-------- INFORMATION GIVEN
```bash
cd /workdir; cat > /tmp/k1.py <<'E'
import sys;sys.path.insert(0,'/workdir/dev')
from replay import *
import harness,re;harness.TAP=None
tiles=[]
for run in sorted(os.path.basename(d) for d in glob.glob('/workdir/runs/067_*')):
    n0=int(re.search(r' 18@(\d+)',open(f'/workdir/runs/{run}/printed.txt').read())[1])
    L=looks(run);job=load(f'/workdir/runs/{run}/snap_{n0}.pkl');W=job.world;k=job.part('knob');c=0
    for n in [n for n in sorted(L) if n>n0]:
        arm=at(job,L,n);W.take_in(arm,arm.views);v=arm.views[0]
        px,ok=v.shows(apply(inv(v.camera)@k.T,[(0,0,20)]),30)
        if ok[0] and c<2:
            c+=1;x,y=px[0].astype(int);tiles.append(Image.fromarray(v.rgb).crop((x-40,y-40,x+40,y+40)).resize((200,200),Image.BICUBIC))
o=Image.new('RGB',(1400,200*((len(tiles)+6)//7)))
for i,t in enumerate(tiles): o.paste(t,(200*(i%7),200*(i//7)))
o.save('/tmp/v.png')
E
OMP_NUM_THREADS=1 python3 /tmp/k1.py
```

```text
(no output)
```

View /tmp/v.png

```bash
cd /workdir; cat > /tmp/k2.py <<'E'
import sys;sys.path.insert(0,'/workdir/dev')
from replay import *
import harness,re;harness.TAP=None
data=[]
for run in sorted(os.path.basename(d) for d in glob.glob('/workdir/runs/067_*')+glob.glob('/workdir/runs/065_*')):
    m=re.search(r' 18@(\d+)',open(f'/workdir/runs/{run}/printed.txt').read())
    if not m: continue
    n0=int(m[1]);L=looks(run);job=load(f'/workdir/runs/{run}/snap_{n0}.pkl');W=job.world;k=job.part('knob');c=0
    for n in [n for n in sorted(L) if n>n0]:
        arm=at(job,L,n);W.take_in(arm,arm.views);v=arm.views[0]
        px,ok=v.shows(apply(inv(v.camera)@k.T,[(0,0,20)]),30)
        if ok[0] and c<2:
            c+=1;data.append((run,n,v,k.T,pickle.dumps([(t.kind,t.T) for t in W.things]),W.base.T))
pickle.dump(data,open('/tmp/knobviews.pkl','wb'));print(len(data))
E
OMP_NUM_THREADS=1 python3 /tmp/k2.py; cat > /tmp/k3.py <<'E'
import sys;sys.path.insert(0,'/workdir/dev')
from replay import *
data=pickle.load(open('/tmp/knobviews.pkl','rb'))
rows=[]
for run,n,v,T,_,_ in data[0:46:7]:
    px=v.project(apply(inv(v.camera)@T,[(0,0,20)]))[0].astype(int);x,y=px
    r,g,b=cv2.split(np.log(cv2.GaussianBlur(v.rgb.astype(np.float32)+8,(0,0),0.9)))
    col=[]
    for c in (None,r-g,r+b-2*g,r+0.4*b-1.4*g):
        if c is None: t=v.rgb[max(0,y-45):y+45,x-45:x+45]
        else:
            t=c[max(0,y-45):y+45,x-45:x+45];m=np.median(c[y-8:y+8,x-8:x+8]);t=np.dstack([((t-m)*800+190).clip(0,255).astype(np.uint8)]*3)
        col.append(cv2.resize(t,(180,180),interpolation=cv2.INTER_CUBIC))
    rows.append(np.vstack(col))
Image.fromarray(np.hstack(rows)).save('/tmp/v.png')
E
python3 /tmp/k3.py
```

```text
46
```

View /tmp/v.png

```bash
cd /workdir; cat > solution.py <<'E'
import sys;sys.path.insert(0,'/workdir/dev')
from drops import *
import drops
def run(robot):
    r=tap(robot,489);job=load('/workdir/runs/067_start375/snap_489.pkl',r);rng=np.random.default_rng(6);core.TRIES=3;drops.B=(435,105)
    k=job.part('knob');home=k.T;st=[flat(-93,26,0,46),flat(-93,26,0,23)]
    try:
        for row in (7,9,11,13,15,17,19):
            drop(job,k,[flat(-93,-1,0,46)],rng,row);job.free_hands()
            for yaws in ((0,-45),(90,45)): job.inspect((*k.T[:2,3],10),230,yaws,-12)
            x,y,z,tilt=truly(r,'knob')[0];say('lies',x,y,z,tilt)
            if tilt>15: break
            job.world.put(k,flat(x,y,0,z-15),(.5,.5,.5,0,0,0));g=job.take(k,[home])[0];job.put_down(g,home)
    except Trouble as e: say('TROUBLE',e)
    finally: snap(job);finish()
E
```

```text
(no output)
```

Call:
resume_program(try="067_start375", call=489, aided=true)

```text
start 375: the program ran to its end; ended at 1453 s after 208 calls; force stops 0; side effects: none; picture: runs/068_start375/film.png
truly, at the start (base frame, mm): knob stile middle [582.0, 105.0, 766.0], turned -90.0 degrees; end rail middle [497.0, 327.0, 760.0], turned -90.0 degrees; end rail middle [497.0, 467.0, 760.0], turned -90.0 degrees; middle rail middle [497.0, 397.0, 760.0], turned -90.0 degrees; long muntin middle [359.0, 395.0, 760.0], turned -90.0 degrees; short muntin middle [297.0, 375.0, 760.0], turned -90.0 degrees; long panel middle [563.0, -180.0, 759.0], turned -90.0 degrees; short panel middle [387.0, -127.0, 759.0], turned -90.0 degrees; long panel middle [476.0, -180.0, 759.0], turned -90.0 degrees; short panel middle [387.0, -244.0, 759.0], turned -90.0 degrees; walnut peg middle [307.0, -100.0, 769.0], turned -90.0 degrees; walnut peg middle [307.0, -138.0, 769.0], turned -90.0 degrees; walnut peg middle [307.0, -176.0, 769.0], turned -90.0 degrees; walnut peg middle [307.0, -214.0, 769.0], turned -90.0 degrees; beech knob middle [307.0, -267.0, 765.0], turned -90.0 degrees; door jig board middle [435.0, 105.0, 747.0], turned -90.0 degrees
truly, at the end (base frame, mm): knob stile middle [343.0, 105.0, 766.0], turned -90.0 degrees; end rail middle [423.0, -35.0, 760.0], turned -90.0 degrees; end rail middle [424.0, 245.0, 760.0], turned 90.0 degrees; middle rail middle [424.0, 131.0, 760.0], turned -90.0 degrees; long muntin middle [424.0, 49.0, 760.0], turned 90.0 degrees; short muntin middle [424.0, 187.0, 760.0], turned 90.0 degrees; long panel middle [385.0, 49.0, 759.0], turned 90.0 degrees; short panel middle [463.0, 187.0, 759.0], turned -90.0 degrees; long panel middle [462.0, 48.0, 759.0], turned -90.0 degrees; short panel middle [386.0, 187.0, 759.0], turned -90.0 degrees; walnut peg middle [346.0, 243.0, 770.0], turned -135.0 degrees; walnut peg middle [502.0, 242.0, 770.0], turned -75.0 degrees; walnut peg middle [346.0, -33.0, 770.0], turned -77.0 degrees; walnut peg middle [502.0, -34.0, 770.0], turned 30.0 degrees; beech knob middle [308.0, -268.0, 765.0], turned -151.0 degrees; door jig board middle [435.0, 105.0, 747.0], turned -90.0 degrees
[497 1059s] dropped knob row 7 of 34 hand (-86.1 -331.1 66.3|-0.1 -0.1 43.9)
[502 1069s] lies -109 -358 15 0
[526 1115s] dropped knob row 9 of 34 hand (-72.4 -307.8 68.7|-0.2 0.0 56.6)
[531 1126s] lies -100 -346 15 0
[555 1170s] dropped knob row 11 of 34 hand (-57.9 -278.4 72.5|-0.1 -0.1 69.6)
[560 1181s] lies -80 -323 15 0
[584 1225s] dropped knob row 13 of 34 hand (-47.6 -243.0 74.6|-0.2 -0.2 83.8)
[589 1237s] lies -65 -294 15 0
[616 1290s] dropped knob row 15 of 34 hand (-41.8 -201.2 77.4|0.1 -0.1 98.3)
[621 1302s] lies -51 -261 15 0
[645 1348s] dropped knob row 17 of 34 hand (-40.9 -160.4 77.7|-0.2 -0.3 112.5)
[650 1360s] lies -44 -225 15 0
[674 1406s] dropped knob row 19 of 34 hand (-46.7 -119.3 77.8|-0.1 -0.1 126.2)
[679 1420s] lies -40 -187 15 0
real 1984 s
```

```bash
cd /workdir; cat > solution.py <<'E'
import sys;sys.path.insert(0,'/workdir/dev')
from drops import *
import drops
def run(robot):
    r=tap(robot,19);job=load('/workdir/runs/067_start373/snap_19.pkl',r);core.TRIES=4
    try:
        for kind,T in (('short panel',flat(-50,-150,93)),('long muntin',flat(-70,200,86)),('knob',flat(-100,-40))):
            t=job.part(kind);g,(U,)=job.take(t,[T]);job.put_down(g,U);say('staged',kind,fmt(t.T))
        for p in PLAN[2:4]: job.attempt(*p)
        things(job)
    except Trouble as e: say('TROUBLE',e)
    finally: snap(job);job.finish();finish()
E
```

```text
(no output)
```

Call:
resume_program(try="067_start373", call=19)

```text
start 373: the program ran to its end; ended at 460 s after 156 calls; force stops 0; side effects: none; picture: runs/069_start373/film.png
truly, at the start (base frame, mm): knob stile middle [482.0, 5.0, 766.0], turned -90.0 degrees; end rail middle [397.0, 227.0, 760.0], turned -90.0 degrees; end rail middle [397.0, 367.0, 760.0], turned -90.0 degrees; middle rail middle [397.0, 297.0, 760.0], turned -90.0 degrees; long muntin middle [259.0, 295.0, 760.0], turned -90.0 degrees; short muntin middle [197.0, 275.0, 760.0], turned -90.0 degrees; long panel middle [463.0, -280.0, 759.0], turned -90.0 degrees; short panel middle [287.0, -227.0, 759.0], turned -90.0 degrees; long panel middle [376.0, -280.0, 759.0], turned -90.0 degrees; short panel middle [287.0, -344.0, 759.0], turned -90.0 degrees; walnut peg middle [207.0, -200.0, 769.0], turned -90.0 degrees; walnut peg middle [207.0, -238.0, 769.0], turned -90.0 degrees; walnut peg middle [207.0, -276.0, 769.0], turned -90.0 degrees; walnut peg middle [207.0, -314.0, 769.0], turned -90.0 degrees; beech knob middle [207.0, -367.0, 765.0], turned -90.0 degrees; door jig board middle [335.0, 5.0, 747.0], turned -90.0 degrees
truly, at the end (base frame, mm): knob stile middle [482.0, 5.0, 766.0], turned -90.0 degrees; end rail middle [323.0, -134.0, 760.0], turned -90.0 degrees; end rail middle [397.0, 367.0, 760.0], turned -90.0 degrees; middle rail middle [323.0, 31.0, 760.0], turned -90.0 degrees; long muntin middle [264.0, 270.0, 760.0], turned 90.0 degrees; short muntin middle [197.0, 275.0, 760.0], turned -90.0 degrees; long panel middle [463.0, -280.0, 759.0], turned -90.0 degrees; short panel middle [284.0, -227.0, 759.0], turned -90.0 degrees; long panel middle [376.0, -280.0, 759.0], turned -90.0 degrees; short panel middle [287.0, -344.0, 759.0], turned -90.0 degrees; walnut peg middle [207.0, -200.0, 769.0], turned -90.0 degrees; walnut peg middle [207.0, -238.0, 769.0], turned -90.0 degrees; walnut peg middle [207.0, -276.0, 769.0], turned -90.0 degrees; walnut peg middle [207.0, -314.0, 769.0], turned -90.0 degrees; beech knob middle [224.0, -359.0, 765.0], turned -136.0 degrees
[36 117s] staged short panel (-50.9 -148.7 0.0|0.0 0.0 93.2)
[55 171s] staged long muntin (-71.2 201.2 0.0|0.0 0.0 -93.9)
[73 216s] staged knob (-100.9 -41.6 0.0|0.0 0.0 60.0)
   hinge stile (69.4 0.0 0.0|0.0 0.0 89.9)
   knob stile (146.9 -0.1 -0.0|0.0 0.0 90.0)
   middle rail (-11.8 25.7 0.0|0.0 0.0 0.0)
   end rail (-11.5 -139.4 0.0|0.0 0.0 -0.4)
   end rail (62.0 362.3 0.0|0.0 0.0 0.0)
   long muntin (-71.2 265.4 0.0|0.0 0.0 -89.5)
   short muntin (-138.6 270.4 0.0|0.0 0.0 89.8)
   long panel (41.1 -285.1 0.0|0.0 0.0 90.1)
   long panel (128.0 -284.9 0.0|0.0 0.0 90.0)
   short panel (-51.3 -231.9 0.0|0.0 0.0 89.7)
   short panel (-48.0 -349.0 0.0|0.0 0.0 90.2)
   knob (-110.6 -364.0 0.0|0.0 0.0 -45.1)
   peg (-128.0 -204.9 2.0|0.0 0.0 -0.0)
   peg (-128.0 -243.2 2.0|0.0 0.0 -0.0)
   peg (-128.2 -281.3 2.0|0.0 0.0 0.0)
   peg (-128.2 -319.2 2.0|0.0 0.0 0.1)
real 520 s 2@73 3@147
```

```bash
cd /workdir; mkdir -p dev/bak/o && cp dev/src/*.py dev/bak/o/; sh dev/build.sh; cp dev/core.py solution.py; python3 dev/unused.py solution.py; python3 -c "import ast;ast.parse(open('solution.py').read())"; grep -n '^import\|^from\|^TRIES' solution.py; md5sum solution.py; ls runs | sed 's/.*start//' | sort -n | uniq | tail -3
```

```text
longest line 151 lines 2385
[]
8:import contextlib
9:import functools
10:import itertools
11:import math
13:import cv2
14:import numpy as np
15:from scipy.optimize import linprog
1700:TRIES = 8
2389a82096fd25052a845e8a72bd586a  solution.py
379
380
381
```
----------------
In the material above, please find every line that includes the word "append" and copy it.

            c+=1;x,y=px[0].astype(int);tiles.append(Image.fromarray(v.rgb).crop((x-40,y-40,x+40,y+40)).resize((200,200),Image.BICUBIC))
            c+=1;data.append((run,n,v,k.T,pickle.dumps([(t.kind,t.T) for t in W.things]),W.base.T))
        col.append(cv2.resize(t,(180,180),interpolation=cv2.INTER_CUBIC))
    rows.append(np.vstack(col))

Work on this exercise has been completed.